According to her personal physician, Zia is diabetic and suffers from kidney, heart, liver and other ailments. She has recovered from COVID-19, which she was diagnosed with five months ago. Her health recently worsened, and she was admitted to the critical care unit of a private hospital in Dhaka in mid-November.

After examining Zia last week, a medical board of five doctors said at a media briefing that she had advanced-stage cirrhosis of the liver.

“If she does not undergo TIPS right now, she is likely to suffer internal bleeding again soon,” Dr. Fakhruddin Mohammad Siddiqui, chief of the board, said November 28. He was referring to a medical procedure called transjugular intrahepatic portosystemic shunt, which helps to stop bleeding from a cirrhotic liver.

Dr.
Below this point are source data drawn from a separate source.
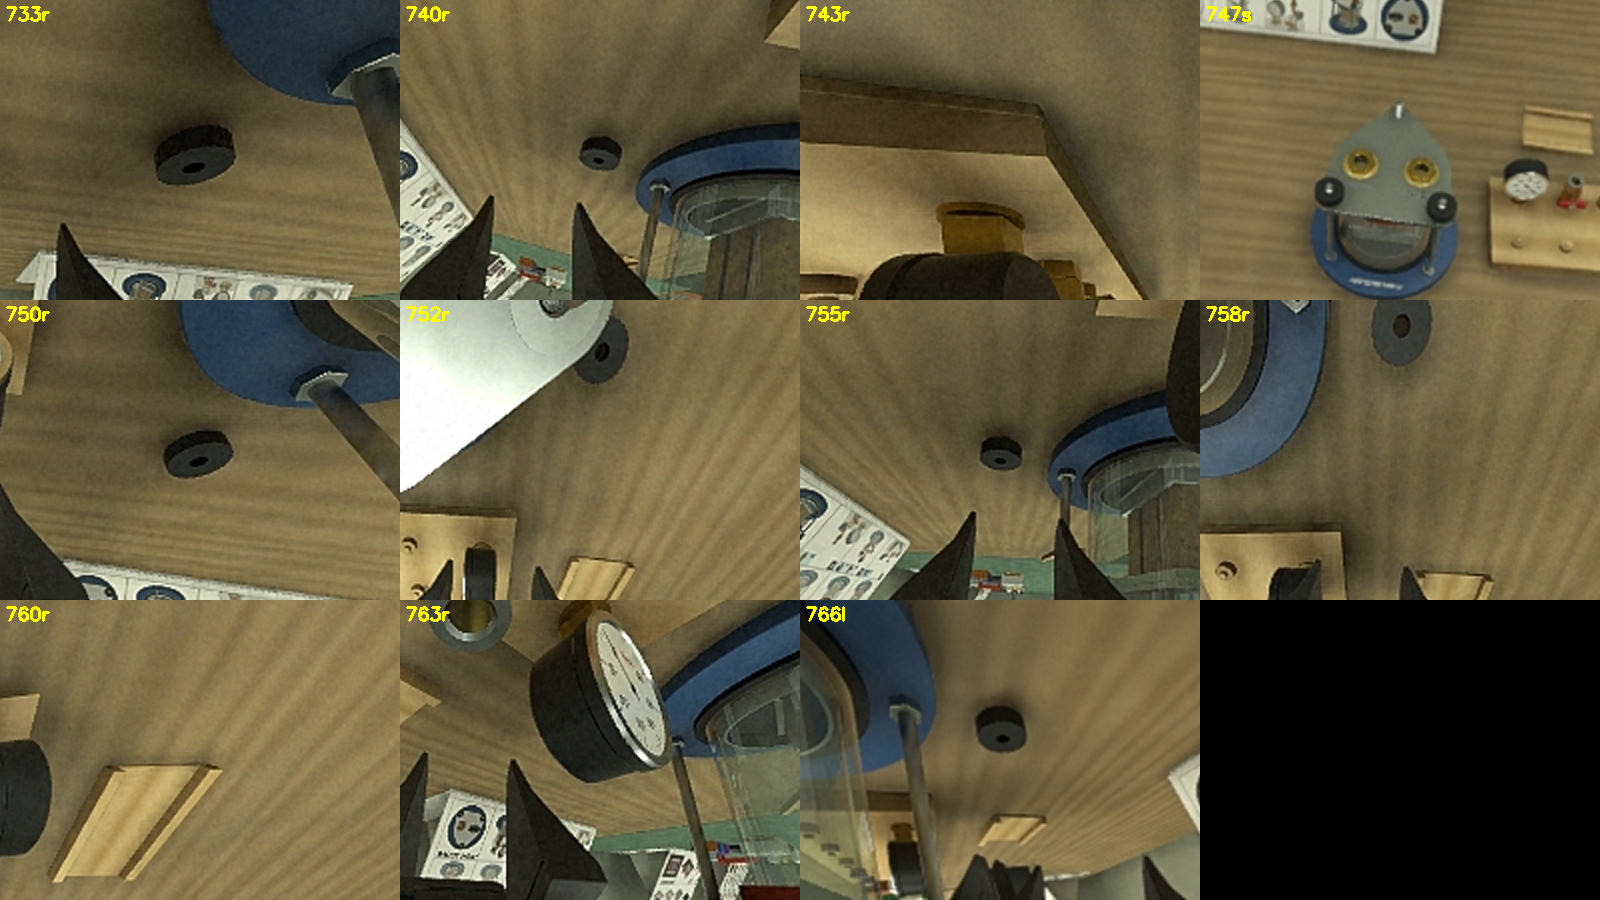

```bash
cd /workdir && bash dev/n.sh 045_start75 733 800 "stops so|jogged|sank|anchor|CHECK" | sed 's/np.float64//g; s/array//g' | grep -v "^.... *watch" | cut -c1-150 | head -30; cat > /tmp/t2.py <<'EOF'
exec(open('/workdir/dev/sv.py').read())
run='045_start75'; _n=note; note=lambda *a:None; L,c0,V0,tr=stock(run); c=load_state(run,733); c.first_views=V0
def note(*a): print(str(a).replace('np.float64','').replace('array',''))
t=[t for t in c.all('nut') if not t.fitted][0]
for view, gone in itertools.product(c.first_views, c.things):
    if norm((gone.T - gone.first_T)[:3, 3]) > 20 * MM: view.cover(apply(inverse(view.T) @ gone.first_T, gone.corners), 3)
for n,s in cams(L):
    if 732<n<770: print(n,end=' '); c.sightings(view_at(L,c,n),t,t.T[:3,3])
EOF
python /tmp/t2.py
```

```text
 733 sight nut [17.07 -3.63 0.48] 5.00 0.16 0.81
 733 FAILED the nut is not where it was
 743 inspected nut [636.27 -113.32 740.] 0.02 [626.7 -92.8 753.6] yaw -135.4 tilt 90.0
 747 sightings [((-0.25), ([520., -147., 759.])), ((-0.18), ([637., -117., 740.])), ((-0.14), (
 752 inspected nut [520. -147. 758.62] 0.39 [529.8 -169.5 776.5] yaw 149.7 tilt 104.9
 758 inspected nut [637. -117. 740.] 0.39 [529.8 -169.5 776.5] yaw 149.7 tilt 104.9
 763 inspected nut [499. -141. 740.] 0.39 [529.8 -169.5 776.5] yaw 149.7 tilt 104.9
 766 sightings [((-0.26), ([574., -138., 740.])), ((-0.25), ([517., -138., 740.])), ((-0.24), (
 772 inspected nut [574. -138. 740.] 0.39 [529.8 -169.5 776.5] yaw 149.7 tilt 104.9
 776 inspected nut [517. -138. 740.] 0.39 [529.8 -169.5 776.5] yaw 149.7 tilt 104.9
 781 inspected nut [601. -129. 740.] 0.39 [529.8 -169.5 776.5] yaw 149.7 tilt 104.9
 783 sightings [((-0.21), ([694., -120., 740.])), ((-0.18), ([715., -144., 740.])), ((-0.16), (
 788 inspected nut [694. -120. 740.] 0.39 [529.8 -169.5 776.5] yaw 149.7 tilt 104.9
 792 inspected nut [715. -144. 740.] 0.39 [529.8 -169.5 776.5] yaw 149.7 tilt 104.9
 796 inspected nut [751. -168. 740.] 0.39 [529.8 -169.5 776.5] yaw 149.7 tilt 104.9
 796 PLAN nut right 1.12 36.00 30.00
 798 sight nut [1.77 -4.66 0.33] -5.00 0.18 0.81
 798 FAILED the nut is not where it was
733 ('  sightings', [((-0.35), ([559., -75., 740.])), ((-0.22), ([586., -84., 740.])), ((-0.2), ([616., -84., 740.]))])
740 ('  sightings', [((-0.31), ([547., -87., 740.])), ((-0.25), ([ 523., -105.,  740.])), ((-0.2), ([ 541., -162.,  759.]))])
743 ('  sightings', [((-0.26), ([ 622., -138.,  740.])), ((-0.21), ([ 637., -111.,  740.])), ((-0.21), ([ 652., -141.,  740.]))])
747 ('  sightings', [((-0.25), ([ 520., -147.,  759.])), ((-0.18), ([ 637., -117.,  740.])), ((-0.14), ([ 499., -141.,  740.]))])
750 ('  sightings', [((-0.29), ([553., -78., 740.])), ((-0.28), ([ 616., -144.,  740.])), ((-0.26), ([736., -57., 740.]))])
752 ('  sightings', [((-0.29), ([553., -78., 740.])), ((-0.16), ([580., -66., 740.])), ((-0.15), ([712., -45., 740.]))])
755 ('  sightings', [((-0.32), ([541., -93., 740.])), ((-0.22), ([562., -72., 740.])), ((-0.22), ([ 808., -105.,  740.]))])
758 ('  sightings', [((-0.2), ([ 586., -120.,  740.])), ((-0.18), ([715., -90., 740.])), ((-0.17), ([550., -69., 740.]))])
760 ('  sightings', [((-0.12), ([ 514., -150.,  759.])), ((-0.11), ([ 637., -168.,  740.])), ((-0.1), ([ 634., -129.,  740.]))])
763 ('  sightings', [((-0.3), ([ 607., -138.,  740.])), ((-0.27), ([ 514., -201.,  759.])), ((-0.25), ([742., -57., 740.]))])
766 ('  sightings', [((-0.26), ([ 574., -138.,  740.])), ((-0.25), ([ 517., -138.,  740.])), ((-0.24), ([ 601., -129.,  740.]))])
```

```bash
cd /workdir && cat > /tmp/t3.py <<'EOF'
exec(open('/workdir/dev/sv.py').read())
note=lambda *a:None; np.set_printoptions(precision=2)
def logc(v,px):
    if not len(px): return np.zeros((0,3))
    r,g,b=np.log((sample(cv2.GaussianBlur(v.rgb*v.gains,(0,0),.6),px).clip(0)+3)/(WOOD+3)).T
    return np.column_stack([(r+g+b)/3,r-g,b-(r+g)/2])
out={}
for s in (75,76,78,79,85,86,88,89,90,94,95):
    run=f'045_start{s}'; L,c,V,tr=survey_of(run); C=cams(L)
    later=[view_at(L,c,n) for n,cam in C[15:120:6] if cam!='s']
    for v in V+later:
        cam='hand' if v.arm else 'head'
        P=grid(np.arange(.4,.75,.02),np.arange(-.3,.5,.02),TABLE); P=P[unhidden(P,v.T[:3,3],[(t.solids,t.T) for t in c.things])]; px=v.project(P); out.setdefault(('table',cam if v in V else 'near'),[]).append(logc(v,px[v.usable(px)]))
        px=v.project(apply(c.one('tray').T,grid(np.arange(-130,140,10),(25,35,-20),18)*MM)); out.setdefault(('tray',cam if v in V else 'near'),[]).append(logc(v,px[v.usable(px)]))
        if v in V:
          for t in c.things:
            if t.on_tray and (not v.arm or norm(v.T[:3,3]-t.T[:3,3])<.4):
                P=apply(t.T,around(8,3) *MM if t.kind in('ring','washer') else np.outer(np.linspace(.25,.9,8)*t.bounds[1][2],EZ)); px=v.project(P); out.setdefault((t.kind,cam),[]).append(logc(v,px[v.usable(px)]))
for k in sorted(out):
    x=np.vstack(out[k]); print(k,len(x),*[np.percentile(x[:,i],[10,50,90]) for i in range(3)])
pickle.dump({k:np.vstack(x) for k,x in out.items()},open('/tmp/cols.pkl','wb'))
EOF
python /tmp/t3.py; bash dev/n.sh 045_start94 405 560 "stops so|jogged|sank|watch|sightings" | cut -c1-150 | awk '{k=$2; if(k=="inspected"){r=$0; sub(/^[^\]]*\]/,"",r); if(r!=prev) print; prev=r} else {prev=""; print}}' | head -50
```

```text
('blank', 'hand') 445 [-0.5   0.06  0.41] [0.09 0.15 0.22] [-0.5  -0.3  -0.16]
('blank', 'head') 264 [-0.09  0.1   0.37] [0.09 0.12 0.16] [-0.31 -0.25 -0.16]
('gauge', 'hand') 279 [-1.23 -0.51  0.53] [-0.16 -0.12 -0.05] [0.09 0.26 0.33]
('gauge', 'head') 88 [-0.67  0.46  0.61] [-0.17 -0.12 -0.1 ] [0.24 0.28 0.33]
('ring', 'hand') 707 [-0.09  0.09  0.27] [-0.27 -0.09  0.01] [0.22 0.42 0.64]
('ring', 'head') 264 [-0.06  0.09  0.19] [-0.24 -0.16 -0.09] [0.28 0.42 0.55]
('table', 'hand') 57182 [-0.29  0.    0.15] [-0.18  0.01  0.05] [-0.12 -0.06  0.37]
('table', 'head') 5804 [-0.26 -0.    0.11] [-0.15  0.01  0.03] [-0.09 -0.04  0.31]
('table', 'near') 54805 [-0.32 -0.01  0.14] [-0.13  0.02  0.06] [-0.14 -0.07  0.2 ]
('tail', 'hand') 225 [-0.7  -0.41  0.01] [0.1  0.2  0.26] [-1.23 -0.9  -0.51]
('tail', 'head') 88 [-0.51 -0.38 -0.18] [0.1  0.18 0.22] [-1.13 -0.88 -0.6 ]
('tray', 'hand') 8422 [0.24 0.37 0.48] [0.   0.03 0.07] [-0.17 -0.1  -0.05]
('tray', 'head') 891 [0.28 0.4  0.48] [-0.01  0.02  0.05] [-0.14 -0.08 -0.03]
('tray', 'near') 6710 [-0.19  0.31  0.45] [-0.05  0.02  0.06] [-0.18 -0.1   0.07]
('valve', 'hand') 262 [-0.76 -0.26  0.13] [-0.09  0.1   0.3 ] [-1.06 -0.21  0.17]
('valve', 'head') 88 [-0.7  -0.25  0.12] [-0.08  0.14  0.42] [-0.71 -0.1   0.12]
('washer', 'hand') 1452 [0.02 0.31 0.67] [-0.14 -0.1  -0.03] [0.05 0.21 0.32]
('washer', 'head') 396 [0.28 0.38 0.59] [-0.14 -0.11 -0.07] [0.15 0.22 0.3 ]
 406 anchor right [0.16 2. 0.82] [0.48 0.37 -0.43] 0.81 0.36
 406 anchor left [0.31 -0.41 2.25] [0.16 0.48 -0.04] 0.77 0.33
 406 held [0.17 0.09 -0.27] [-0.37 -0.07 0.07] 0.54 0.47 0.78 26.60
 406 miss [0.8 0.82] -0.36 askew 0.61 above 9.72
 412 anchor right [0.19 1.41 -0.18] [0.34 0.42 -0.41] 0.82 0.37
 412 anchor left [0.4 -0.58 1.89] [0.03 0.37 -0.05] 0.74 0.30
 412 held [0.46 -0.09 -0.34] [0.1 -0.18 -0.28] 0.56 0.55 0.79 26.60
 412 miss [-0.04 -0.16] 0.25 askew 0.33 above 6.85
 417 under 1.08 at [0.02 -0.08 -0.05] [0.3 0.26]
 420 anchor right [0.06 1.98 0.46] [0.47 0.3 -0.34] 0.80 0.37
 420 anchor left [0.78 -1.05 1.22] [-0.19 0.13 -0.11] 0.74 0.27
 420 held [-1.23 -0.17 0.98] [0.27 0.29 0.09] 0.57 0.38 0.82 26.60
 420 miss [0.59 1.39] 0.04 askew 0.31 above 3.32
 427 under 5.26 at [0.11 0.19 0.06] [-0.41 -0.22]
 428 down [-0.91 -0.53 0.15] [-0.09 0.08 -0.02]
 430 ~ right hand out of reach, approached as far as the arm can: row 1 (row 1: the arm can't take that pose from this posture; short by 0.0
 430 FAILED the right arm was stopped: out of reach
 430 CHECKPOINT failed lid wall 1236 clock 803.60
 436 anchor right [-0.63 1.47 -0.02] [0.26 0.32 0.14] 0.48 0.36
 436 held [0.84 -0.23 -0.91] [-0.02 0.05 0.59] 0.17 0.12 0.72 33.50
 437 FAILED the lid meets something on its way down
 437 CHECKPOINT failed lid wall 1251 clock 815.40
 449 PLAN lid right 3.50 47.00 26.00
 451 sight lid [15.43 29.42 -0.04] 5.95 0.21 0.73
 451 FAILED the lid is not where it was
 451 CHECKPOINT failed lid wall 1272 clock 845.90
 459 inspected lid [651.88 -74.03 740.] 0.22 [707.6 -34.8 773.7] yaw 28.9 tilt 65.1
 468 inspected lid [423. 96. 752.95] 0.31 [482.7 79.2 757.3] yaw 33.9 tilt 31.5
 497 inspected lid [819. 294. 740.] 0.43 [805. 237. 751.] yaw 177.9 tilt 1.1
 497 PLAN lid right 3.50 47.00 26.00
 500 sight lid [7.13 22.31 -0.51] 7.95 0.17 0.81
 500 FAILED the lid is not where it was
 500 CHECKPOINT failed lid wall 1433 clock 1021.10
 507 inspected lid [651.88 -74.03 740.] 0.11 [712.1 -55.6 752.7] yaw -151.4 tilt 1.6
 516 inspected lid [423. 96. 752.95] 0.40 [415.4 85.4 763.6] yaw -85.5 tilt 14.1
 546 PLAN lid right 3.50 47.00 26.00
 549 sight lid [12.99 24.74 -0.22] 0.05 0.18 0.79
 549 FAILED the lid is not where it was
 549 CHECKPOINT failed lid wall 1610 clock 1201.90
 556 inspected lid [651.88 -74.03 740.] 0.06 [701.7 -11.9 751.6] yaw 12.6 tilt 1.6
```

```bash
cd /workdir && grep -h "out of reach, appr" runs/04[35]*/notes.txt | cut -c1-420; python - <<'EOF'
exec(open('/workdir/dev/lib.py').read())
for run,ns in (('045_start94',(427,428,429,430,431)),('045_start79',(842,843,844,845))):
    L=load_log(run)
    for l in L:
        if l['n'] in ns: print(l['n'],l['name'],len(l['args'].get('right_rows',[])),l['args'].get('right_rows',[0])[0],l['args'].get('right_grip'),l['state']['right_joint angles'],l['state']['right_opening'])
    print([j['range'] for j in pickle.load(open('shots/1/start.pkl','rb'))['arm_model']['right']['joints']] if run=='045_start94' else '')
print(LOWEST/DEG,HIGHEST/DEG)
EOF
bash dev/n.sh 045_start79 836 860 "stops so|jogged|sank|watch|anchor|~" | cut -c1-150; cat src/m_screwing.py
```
Mohammad Samsul Arfin, another member of the board, said TIPS is a highly sophisticated medical procedure that is not available in Bangladesh, He said it is done in a few advanced medical centers, which are located in the U.K., United States and Germany.

Hasina has so far rejected pleas from Zia’s family and the BNP to let the former prime minister go abroad for treatment.

She has done “quite much” to help ill Zia, Hasina said.

“I have allowed her to go out of jail, stay at home and receive medical treatment. Is this already not quite much?” Hasina asked.

Hong Kong-based rights activist Mohammad Ashrafuzzaman said the justice mechanism of Bangladesh has been subjugated and has turned into an oppressing tool in the hands of the government.

“The systemic denial of access to justice for the hundreds of enforced disappearances and few thousand extrajudicial killings clearly indicate that the entire criminal justice system serves the purpose of the incumbent regime,” Ashrafuzzaman, liaison officer of the Asian Legal Resource Center, told VOA.

Dhaka-based human rights group Odhikar says that in the past 12 years, close to 600 dissidents have disappeared and remain untraced in Bangladesh. The group also said around 3,500 extrajudicial killings have occurred.